Unexpected modulation of Hna phage defense activity by the symbiotic regulator NolR

ABSTRACT The Hna phage defense system is one of many systems that protect bacteria against bacterial viruses (phages). Hna was first discovered in the nitrogen-fixing alphaproteobacterium Sinorhizobium meliloti, which forms root nodules on leguminous plants. We report that the efficacy of the Hna system depends on NolR, a transcriptional regulator known to regulate expression of nodulation genes. Strains carrying a mutant nolR gene (e.g., the widely used laboratory strain Rm1021) display dramatically reduced Hna-mediated phage resistance compared to those with the wild-type nolR gene. hna expression is approximately doubled in nolR+ (wild-type) compared to nolR– strains. Integration of a second copy of hna increased phage resistance in a nolR– strain >1,000-fold, indicating that a moderate hna expression difference is sufficient to affect the Hna phage resistance phenotype.
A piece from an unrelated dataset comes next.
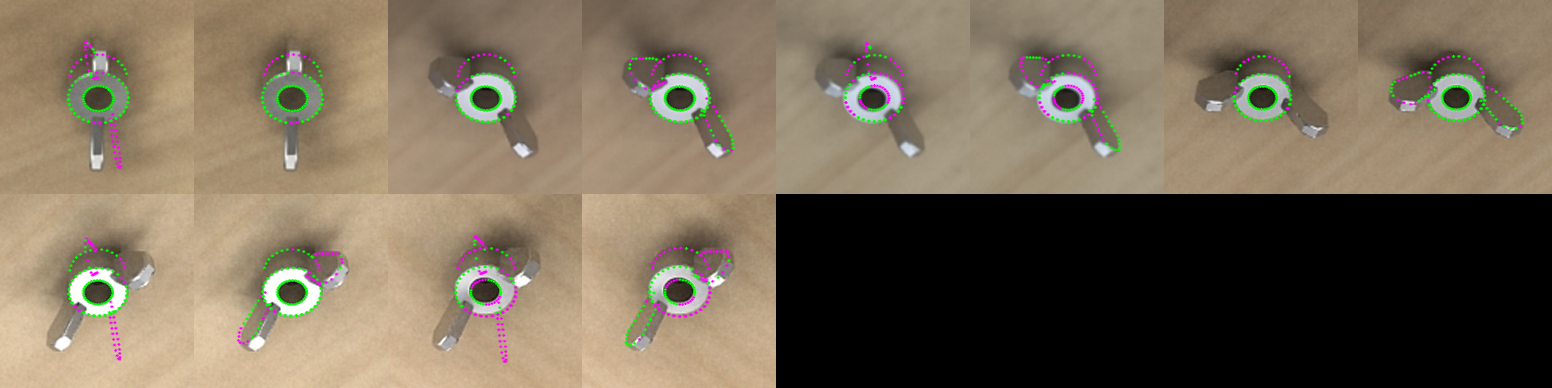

NolR does not appear to directly regulate hna, as there is no predicted NolR binding site upstream of hna, and purified NolR protein does not bind to the hna upstream sequence. Other genes whose transcription is regulated by NolR were identified through RNA-seq experiments. These include the lipopolysaccharide sulfotransferase gene lpsS, which is located downstream of a NolR binding site. This work illustrates how modest differences in expression between strains can dramatically alter the protective phenotype of a defense system.IMPORTANCEThe ability of a bacterial culture to survive phage infection is significant in both medical (phage therapy) and industrial (e.g., cheese production) contexts. This study describes a factor that influences the efficacy of a recently discovered phage defense system (Hna) in the agriculturally relevant soil bacterium Sinorhizobium meliloti. Like other phage defense systems, Hna systems undergo extensive horizontal transfer and must be able to maintain functionality across different genetic backgrounds. Our work demonstrates that host factor differences can significantly impact the performance of phage defense systems.